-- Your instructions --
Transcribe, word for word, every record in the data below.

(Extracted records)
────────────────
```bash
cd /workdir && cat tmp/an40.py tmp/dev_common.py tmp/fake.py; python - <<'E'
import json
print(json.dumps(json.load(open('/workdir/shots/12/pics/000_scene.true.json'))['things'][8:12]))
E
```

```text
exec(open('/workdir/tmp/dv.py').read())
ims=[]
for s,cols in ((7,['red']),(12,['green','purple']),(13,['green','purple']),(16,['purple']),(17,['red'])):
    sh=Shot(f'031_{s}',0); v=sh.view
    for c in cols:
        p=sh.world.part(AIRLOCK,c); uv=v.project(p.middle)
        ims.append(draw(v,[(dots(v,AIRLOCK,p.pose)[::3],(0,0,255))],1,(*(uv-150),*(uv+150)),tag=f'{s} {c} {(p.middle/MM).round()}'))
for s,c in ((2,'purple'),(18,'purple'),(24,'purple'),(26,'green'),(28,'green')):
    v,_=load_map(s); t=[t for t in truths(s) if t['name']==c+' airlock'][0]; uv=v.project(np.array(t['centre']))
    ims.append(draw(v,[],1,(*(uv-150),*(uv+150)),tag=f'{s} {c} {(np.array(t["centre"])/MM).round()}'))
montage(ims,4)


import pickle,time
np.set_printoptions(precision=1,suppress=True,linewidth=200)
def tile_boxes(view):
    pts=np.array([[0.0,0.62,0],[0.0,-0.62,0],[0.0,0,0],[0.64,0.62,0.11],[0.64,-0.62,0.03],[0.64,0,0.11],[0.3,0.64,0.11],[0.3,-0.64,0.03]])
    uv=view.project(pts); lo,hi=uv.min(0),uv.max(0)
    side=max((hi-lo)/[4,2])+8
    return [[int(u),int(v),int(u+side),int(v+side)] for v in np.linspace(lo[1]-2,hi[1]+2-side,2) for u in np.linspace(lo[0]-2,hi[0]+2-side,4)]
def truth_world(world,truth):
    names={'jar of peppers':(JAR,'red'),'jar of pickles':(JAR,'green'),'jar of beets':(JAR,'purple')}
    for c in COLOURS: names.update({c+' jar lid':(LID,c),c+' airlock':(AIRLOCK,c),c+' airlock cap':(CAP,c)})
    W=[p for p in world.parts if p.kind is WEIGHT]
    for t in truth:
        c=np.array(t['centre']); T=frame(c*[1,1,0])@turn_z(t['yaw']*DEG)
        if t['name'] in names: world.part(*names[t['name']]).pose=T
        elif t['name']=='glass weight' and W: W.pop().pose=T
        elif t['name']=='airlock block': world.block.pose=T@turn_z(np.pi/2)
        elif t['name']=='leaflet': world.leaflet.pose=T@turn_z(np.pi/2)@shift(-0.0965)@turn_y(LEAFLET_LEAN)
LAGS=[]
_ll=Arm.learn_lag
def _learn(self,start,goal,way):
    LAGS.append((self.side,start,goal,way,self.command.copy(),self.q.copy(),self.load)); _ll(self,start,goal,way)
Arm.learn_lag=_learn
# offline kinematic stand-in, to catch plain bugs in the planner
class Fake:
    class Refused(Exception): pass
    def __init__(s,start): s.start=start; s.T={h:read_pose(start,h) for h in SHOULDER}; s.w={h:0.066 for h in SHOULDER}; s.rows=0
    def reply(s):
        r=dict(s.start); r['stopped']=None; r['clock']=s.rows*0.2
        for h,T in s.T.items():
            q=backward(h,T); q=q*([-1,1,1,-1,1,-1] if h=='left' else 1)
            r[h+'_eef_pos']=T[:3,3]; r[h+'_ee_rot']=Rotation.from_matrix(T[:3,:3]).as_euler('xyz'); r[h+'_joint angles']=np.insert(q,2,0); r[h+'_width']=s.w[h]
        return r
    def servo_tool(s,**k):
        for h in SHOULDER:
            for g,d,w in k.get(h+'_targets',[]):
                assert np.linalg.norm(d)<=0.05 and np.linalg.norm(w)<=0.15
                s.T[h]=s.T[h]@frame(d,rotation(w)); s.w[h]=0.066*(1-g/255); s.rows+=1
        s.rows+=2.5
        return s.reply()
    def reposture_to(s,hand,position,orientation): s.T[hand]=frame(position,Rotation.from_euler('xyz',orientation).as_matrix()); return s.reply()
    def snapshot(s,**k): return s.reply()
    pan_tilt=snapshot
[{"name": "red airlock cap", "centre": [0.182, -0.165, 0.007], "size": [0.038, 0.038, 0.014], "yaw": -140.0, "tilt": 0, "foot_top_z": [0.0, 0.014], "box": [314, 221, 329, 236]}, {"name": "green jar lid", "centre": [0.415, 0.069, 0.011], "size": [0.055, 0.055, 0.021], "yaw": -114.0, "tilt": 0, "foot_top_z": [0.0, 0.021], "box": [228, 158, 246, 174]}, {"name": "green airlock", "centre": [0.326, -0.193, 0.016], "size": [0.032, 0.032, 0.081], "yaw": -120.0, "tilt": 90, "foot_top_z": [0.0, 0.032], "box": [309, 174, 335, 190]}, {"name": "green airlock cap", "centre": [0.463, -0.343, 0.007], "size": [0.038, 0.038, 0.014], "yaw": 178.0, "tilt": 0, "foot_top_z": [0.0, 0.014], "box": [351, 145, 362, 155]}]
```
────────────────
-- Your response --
```bash
cd /workdir && cat tmp/an40.py tmp/dev_common.py tmp/fake.py; python - <<'E'
import json
print(json.dumps(json.load(open('/workdir/shots/12/pics/000_scene.true.json'))['things'][8:12]))
E
```

```text
exec(open('/workdir/tmp/dv.py').read())
ims=[]
for s,cols in ((7,['red']),(12,['green','purple']),(13,['green','purple']),(16,['purple']),(17,['red'])):
    sh=Shot(f'031_{s}',0); v=sh.view
    for c in cols:
        p=sh.world.part(AIRLOCK,c); uv=v.project(p.middle)
        ims.append(draw(v,[(dots(v,AIRLOCK,p.pose)[::3],(0,0,255))],1,(*(uv-150),*(uv+150)),tag=f'{s} {c} {(p.middle/MM).round()}'))
for s,c in ((2,'purple'),(18,'purple'),(24,'purple'),(26,'green'),(28,'green')):
    v,_=load_map(s); t=[t for t in truths(s) if t['name']==c+' airlock'][0]; uv=v.project(np.array(t['centre']))
    ims.append(draw(v,[],1,(*(uv-150),*(uv+150)),tag=f'{s} {c} {(np.array(t["centre"])/MM).round()}'))
montage(ims,4)


import pickle,time
np.set_printoptions(precision=1,suppress=True,linewidth=200)
def tile_boxes(view):
    pts=np.array([[0.0,0.62,0],[0.0,-0.62,0],[0.0,0,0],[0.64,0.62,0.11],[0.64,-0.62,0.03],[0.64,0,0.11],[0.3,0.64,0.11],[0.3,-0.64,0.03]])
    uv=view.project(pts); lo,hi=uv.min(0),uv.max(0)
    side=max((hi-lo)/[4,2])+8
    return [[int(u),int(v),int(u+side),int(v+side)] for v in np.linspace(lo[1]-2,hi[1]+2-side,2) for u in np.linspace(lo[0]-2,hi[0]+2-side,4)]
def truth_world(world,truth):
    names={'jar of peppers':(JAR,'red'),'jar of pickles':(JAR,'green'),'jar of beets':(JAR,'purple')}
    for c in COLOURS: names.update({c+' jar lid':(LID,c),c+' airlock':(AIRLOCK,c),c+' airlock cap':(CAP,c)})
    W=[p for p in world.parts if p.kind is WEIGHT]
    for t in truth:
        c=np.array(t['centre']); T=frame(c*[1,1,0])@turn_z(t['yaw']*DEG)
        if t['name'] in names: world.part(*names[t['name']]).pose=T
        elif t['name']=='glass weight' and W: W.pop().pose=T
        elif t['name']=='airlock block': world.block.pose=T@turn_z(np.pi/2)
        elif t['name']=='leaflet': world.leaflet.pose=T@turn_z(np.pi/2)@shift(-0.0965)@turn_y(LEAFLET_LEAN)
LAGS=[]
_ll=Arm.learn_lag
def _learn(self,start,goal,way):
    LAGS.append((self.side,start,goal,way,self.command.copy(),self.q.copy(),self.load)); _ll(self,start,goal,way)
Arm.learn_lag=_learn
# offline kinematic stand-in, to catch plain bugs in the planner
class Fake:
    class Refused(Exception): pass
    def __init__(s,start): s.start=start; s.T={h:read_pose(start,h) for h in SHOULDER}; s.w={h:0.066 for h in SHOULDER}; s.rows=0
    def reply(s):
        r=dict(s.start); r['stopped']=None; r['clock']=s.rows*0.2
        for h,T in s.T.items():
            q=backward(h,T); q=q*([-1,1,1,-1,1,-1] if h=='left' else 1)
            r[h+'_eef_pos']=T[:3,3]; r[h+'_ee_rot']=Rotation.from_matrix(T[:3,:3]).as_euler('xyz'); r[h+'_joint angles']=np.insert(q,2,0); r[h+'_width']=s.w[h]
        return r
    def servo_tool(s,**k):
        for h in SHOULDER:
            for g,d,w in k.get(h+'_targets',[]):
                assert np.linalg.norm(d)<=0.05 and np.linalg.norm(w)<=0.15
                s.T[h]=s.T[h]@frame(d,rotation(w)); s.w[h]=0.066*(1-g/255); s.rows+=1
        s.rows+=2.5
        return s.reply()
    def reposture_to(s,hand,position,orientation): s.T[hand]=frame(position,Rotation.from_euler('xyz',orientation).as_matrix()); return s.reply()
    def snapshot(s,**k): return s.reply()
    pan_tilt=snapshot
[{"name": "red airlock cap", "centre": [0.182, -0.165, 0.007], "size": [0.038, 0.038, 0.014], "yaw": -140.0, "tilt": 0, "foot_top_z": [0.0, 0.014], "box": [314, 221, 329, 236]}, {"name": "green jar lid", "centre": [0.415, 0.069, 0.011], "size": [0.055, 0.055, 0.021], "yaw": -114.0, "tilt": 0, "foot_top_z": [0.0, 0.021], "box": [228, 158, 246, 174]}, {"name": "green airlock", "centre": [0.326, -0.193, 0.016], "size": [0.032, 0.032, 0.081], "yaw": -120.0, "tilt": 90, "foot_top_z": [0.0, 0.032], "box": [309, 174, 335, 190]}, {"name": "green airlock cap", "centre": [0.463, -0.343, 0.007], "size": [0.038, 0.038, 0.014], "yaw": 178.0, "tilt": 0, "foot_top_z": [0.0, 0.014], "box": [351, 145, 362, 155]}]
```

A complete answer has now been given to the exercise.